Hadist ini menerangkan bahwa ketika seorang suami mengajak istrinya untuk berhubungan intim lalu seorang istri enggan untuk melakukannya kemudian suaminya marah, maka malaikat melaknat istri tersebut hingga pagi hari. Dari hadist tersebut bisa disimpulkan bahwa seorang istri wajib melakukan apa saja yang dikehendaki suami dalam hal hubungan intim.

Senada dengan hadist di atas yang diriwayatkan oleh talq bin ‘ali

مرقاة المفاتيح شرح مشكاة المصابيح (5/ 2126)

وَعَنْ طَلْقِ بْنِ عَلِيٍّ قَالَ: قَالَ رَسُولُ اللَّهِ صَلَّى اللَّهُ عَلَيْهِ وَسَلَّمَ: «إِذَا الرَّجُلُ دَعَا زَوْجَتَهُ لِحَاجَتِهِ فَلْتَأْتِهِ وَإِنْ كَانَتْ عَلَى التَّنور» . رَوَاهُ التِّرْمِذِيّ

Dari kedua hadist di atas seakan-akan seorang perempuan tidak bisa menolak ketika suami mengajak untuk berhubungan intim, namun ketika ditelisik kembali hadist-hadist tersebut, tidak semerta-semerta perempuan tidak boleh menolak suaminya ketika ingin berhubungan intim.
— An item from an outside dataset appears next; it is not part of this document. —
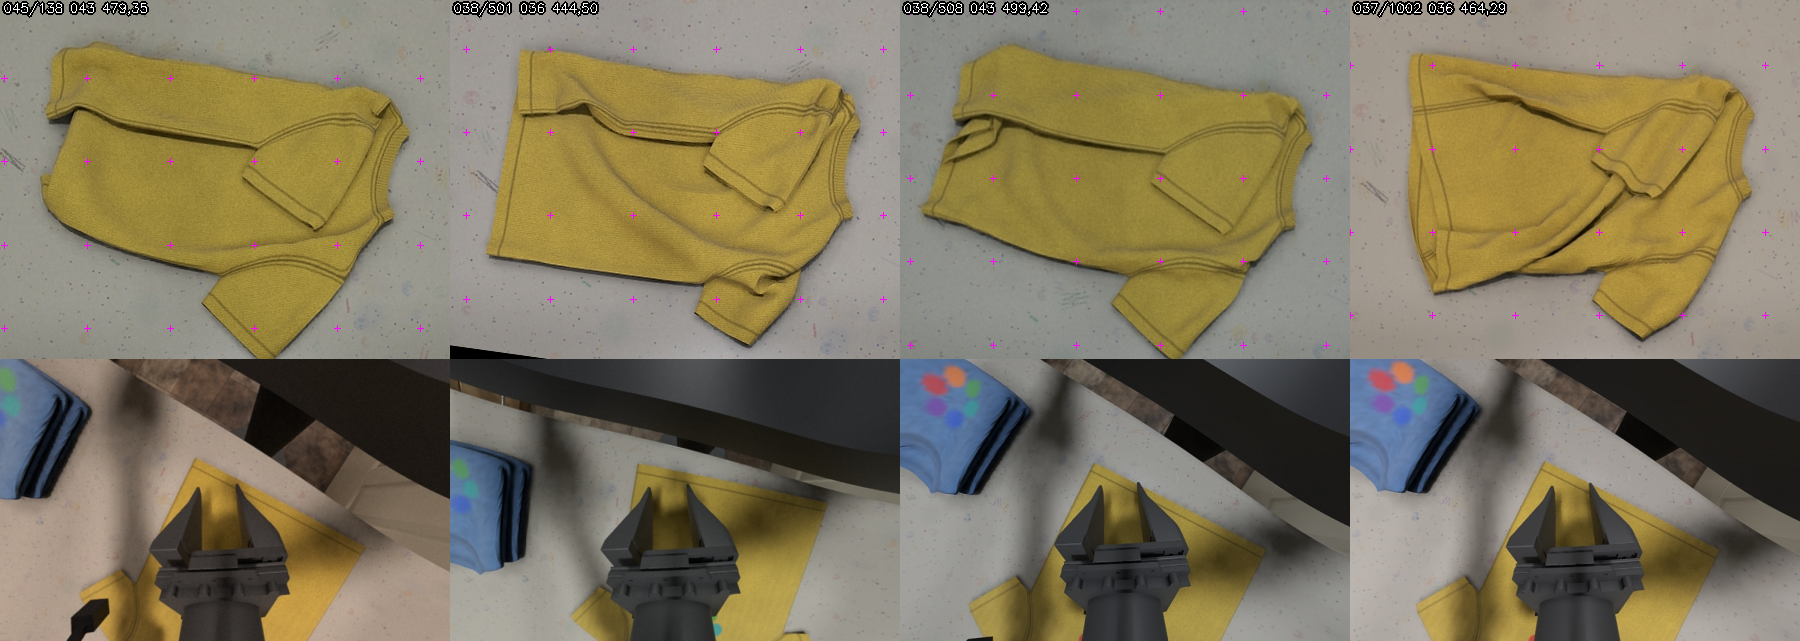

Ada beberapa hal yang bisa dijadikan alasan yang dianggap benar oleh syariat, seperti: dalam keadaan sakit, di masa-masa haid sebagaimana dalam Mausu’ah Fiqhiyyah Al-quwaitiyah, disibukkan oleh kewajiban yang lain sesuai dengan qaidah fiqh الواجب لايترك إلا لواجب  (perkara yang wajib tidak bisa ditinggalkan kecuali dengan perkara wajib pula) atau ada hal yang mencegah perempuan untuk melayani suami, maka dalam hal tersebut boleh seorang istri menolak untuk berhubungan intim.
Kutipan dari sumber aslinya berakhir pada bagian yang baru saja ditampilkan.